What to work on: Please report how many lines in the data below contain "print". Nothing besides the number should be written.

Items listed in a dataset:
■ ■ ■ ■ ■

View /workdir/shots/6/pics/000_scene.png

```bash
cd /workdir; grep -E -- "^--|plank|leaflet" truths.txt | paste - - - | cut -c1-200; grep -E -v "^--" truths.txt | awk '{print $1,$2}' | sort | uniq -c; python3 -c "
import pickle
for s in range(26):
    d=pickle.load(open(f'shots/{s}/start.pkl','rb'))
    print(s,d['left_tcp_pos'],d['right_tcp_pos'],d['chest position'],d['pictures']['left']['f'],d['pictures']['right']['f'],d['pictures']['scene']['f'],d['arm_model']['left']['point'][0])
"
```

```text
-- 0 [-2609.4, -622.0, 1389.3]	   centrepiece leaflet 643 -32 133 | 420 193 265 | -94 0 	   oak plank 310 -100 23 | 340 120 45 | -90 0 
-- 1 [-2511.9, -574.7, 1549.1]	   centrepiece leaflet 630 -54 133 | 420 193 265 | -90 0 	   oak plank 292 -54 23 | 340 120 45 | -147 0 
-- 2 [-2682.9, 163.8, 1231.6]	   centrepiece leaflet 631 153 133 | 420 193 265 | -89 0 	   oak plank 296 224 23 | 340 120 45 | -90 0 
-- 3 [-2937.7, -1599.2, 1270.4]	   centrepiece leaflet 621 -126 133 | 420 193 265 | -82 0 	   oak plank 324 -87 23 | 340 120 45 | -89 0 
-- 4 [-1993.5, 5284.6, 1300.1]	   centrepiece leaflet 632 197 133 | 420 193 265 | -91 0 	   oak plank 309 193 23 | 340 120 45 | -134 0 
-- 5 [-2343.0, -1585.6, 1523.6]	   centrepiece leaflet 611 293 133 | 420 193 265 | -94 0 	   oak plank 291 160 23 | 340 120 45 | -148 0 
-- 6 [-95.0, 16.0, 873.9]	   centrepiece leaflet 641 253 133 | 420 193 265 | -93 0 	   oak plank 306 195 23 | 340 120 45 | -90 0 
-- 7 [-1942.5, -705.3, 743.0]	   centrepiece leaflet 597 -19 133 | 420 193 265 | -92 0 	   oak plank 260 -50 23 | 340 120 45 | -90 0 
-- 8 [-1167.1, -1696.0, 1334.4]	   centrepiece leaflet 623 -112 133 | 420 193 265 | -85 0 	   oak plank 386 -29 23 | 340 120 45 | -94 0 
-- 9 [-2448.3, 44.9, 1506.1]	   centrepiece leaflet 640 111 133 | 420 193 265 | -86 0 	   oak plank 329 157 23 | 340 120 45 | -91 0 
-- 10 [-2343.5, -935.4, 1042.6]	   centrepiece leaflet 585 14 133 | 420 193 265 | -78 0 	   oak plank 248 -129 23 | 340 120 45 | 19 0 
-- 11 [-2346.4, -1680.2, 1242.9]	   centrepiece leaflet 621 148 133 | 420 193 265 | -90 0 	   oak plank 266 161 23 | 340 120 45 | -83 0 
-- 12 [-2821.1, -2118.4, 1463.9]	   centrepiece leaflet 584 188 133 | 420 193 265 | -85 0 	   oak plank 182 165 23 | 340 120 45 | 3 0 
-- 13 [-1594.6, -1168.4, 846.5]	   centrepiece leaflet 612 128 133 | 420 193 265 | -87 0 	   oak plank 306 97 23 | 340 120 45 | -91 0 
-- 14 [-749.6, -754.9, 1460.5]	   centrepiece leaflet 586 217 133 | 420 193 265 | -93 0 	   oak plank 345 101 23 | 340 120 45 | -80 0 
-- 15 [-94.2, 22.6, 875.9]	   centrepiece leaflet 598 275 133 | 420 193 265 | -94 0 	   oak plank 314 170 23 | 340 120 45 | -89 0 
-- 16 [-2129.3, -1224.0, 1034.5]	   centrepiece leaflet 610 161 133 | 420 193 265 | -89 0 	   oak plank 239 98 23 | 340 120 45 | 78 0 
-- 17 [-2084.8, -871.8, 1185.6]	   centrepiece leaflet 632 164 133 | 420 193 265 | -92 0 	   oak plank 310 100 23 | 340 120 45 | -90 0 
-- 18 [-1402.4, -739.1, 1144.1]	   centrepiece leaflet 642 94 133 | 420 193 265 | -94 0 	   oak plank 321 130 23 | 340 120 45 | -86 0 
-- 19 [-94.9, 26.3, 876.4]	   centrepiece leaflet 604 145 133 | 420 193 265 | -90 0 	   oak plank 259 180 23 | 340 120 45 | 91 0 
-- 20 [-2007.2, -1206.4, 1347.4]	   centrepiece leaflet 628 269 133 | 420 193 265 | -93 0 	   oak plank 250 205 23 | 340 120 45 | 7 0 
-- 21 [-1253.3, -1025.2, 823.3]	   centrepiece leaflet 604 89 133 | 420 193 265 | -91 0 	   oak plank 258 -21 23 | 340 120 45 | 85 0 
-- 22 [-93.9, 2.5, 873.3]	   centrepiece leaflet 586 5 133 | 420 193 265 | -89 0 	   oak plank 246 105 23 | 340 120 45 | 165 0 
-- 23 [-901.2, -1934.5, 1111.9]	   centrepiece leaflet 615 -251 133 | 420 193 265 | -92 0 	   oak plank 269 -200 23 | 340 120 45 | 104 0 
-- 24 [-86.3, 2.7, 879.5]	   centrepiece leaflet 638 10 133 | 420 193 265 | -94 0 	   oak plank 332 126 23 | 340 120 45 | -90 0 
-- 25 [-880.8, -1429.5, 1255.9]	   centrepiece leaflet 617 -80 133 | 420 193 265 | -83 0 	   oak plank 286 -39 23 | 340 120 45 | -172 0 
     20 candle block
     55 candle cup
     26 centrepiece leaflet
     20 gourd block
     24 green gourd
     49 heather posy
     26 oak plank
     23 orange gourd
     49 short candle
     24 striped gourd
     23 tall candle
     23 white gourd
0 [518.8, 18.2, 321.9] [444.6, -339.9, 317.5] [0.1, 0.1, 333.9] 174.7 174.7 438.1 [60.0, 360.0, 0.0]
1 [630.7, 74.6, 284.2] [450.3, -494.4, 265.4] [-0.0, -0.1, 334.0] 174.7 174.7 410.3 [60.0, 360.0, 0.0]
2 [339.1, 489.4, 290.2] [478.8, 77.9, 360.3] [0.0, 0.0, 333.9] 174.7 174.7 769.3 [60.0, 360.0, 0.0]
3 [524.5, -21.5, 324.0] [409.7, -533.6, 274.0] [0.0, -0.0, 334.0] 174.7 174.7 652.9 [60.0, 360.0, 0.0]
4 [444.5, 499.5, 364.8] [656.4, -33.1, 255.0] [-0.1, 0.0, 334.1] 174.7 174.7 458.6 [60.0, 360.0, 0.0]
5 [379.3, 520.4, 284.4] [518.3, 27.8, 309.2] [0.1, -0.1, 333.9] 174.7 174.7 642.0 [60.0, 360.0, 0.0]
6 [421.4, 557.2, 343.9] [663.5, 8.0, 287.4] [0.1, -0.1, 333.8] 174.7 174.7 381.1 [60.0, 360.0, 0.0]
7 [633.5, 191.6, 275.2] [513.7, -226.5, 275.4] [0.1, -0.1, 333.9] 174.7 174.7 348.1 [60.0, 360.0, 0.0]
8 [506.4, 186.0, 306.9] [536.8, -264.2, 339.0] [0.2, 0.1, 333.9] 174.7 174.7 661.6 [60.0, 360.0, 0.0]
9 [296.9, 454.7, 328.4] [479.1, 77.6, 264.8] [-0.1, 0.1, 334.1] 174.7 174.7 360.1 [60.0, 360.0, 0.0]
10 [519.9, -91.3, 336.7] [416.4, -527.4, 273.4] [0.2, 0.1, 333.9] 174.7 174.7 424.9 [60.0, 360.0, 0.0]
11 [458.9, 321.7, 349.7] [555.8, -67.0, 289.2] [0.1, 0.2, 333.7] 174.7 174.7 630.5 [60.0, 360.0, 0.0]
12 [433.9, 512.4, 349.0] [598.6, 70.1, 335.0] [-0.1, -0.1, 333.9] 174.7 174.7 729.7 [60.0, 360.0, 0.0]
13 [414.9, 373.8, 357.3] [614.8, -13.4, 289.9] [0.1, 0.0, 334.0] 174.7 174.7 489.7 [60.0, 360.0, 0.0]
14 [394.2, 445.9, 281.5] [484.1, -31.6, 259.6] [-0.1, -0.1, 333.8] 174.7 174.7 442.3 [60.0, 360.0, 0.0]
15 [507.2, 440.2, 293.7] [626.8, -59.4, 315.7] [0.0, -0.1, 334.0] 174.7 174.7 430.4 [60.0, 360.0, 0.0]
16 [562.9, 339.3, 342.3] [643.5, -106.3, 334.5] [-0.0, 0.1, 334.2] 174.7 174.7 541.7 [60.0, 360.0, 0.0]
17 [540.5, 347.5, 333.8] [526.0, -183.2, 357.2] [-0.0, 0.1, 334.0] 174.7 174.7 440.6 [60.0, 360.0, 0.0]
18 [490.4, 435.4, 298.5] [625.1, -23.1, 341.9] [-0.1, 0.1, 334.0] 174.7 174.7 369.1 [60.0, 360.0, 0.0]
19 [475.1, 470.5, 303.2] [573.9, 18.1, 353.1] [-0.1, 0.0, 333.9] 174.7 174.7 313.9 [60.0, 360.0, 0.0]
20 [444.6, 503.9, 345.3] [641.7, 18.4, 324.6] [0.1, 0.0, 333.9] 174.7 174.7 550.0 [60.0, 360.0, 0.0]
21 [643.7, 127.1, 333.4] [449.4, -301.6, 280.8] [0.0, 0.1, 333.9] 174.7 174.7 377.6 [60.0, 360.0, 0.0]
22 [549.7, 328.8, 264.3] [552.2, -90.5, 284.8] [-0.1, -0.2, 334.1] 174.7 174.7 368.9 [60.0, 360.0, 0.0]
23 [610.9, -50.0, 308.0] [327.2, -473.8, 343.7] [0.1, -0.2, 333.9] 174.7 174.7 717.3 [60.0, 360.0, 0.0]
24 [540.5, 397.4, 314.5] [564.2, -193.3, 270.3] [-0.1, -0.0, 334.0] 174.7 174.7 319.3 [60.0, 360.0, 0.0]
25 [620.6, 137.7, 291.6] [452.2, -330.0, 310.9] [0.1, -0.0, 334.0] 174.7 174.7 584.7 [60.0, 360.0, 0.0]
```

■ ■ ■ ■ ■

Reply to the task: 2